A sudden sound surprised him and he opened his eyes, disoriented, and realized that he’d made the noise, it was the sound he’d made when something took his left leg out from under him, a grunt of impact, impatience, he had to get up …

“And Captain Randall reached down to ye, then, where ye lay on the ground …”

“And I had my dirk in my hand and I—” He broke off and looked down at his sister, urgent. “Did I kill him? Did I say I did?”

She was watching him closely, a look of deep concern on her face. He made an impatient gesture, and she gave him a reproving look. No, she wouldn’t lie to him, he kent better than that …

“Ye said ye did.

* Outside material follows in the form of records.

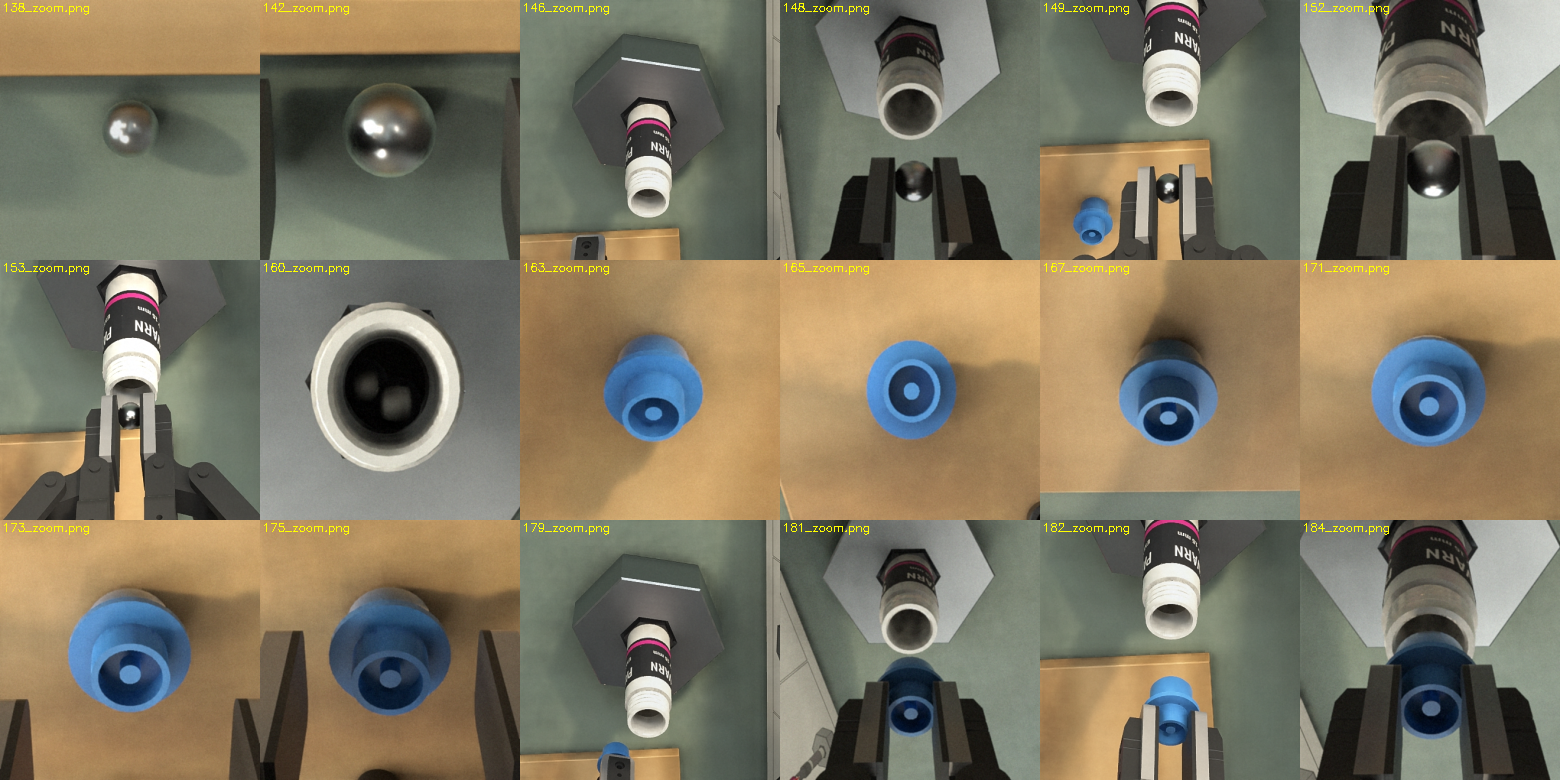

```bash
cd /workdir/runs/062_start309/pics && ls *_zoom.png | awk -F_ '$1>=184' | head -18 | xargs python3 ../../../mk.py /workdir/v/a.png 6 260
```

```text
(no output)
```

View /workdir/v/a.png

Ye said it over and over …”

“I said I killed him, over and over?”

Despite herself, she gave a small shudder. “No. That it was hot. The—his—blood. ‘Hot,’ ye kept saying, ‘God, it was so hot …’”

“Hot.” For a moment, that made no sense, and then he caught a glimpse of it: the dim sense of darkness leaning over him, the brush of wet wool across his face, effort, so much effort to raise his arm one more time, trembling, he saw drops of clean rain run down the blade, over his shaking hand, and effort, pushing, pushing up and the thick resisting, rasping cloth, momentary hardness, push, God damn it, then a deep, startling heat that had spilled over his frozen hand, his wind-chilled arm. He’d been desperately grateful for the warmth, he remembered that—but he could not remember the blow itself.